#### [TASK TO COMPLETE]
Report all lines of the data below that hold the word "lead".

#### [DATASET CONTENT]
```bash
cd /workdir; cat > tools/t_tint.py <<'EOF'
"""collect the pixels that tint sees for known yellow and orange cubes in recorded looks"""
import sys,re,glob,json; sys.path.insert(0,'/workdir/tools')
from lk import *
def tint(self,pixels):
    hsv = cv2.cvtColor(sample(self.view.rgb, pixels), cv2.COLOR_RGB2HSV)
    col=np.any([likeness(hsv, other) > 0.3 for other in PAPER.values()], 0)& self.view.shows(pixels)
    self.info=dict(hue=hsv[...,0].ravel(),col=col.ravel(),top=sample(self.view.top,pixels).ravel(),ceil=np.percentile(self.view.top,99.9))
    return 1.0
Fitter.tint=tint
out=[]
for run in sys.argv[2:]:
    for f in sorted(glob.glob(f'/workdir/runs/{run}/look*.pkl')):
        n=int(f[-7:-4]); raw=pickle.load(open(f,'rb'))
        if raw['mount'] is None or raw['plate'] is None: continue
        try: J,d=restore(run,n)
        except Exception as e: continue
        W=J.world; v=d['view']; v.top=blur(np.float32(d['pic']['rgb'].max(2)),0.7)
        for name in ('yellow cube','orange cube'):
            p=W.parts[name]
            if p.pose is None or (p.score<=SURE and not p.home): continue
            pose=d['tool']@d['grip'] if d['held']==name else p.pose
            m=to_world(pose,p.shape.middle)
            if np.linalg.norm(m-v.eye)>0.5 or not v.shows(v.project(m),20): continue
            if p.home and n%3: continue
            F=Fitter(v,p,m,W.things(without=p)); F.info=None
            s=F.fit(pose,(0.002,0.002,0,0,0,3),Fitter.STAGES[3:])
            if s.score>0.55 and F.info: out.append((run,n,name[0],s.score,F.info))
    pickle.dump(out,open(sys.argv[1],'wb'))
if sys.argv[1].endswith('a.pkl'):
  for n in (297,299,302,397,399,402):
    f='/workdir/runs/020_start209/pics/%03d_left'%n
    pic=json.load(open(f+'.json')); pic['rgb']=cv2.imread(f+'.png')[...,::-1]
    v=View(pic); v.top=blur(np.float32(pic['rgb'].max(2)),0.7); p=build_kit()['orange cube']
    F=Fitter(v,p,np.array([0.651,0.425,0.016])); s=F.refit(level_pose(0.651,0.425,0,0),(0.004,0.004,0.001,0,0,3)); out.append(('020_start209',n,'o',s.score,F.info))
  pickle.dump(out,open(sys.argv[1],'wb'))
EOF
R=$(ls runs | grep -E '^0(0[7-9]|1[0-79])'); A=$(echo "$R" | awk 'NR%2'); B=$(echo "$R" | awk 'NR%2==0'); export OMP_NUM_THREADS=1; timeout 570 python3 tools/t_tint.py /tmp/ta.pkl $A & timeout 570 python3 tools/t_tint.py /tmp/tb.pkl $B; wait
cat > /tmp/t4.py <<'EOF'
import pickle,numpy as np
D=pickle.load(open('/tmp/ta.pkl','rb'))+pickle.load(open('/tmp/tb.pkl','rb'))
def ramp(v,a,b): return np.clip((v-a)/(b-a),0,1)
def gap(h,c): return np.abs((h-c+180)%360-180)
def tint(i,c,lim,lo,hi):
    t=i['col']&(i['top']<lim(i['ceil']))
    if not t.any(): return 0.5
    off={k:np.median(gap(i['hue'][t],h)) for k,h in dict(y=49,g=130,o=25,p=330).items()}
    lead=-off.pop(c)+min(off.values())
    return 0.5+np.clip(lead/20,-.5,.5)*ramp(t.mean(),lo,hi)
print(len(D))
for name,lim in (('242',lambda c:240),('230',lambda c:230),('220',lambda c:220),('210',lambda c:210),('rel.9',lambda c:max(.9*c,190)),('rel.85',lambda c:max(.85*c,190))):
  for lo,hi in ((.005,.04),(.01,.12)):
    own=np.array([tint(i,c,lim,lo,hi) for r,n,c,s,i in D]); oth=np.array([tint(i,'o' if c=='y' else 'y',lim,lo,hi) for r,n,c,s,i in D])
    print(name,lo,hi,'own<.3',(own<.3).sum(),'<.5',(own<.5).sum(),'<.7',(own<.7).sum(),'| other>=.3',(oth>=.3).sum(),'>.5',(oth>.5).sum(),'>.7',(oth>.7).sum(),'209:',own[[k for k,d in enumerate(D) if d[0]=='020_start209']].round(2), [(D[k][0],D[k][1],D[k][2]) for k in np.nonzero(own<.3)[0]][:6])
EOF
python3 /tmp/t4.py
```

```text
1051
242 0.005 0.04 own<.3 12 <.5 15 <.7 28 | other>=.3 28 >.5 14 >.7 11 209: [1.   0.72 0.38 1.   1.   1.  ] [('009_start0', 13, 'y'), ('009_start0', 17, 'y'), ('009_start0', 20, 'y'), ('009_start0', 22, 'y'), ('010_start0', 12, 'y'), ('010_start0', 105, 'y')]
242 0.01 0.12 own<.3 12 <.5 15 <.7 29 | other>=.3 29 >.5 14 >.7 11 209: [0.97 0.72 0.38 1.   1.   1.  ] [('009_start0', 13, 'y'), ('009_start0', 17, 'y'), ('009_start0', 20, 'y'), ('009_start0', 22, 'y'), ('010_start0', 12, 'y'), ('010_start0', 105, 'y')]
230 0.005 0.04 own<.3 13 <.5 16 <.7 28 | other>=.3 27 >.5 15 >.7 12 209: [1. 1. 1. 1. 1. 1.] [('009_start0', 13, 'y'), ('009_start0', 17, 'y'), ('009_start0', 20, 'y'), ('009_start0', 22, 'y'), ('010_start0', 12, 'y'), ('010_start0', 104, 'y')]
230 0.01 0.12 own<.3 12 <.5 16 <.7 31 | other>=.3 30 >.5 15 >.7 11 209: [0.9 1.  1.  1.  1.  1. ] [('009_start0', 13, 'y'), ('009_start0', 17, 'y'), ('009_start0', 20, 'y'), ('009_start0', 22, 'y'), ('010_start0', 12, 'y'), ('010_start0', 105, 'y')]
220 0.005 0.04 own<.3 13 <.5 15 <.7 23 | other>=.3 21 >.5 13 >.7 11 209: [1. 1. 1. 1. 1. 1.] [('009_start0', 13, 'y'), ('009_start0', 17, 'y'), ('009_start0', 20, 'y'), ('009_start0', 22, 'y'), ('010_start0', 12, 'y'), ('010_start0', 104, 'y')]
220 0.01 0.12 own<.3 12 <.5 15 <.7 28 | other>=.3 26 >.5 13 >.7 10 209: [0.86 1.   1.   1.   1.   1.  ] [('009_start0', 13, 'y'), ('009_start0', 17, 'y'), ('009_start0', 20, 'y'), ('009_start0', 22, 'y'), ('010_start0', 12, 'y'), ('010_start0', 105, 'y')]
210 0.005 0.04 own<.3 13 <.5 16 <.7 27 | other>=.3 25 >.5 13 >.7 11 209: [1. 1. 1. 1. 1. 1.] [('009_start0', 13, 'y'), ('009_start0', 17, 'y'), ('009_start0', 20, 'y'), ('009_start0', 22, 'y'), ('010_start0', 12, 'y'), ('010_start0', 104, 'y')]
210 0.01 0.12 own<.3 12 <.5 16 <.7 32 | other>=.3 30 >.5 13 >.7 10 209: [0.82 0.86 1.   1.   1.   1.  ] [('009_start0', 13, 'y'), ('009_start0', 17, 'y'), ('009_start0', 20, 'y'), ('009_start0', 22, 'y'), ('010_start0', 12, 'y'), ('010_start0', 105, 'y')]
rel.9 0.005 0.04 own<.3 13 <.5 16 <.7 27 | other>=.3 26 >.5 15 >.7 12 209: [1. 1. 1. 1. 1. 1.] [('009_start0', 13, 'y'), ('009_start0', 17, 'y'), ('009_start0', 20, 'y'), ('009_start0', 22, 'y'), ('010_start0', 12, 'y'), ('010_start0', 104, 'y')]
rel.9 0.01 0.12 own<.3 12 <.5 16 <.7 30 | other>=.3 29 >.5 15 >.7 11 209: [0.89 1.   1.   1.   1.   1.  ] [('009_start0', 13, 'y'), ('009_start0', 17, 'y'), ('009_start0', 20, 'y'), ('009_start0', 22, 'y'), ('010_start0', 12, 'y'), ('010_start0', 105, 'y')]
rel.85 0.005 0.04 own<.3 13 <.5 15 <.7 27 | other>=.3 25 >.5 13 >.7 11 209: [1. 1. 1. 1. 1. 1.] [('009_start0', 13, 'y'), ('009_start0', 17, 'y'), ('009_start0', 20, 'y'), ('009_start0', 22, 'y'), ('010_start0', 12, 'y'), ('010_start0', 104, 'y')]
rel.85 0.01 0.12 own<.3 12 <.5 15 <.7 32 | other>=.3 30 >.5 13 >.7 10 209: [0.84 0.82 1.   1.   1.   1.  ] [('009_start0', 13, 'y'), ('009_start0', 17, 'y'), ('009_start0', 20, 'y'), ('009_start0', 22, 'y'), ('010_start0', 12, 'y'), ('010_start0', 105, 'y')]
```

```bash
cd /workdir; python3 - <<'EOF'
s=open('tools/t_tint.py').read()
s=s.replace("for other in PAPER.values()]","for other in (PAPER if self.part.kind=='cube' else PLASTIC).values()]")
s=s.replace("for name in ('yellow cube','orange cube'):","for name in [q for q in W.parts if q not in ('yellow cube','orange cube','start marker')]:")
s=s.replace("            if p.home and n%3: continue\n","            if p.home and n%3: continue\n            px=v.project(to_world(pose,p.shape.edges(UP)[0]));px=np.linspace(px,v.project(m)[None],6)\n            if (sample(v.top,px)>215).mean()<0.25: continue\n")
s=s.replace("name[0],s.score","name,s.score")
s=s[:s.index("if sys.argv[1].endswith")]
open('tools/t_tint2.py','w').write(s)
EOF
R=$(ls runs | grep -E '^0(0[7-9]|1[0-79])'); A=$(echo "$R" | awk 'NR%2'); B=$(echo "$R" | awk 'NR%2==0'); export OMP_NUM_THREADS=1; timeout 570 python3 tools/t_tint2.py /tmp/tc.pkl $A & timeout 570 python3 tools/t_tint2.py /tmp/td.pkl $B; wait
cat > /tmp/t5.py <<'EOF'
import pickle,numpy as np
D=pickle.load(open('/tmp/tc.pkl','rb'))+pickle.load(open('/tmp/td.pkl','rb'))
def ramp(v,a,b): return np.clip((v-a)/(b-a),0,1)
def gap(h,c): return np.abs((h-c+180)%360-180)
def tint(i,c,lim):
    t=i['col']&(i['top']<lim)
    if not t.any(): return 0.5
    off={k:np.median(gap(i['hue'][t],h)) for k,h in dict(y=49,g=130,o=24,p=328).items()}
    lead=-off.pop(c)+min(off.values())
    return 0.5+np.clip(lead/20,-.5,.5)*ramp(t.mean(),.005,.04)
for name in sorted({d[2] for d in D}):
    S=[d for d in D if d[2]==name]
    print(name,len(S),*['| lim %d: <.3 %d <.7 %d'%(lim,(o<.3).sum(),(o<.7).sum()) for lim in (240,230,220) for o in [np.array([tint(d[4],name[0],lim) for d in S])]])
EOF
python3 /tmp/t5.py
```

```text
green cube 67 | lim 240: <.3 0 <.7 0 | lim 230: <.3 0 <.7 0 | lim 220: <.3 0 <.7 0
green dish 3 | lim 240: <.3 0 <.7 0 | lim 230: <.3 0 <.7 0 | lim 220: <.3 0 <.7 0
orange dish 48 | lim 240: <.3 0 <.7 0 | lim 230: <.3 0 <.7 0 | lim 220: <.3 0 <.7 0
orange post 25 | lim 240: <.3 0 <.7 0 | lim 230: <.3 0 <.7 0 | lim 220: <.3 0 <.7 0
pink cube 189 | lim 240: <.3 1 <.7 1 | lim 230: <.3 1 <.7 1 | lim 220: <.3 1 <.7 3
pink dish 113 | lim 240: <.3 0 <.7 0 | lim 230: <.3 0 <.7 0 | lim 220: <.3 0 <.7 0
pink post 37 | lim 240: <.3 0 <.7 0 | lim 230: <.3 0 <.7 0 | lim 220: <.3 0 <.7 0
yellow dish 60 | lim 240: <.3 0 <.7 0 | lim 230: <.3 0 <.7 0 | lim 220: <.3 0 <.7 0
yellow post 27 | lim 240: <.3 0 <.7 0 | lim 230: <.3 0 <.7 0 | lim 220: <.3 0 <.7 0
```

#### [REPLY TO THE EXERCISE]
    lead=-off.pop(c)+min(off.values())
    return 0.5+np.clip(lead/20,-.5,.5)*ramp(t.mean(),lo,hi)
    lead=-off.pop(c)+min(off.values())
    return 0.5+np.clip(lead/20,-.5,.5)*ramp(t.mean(),.005,.04)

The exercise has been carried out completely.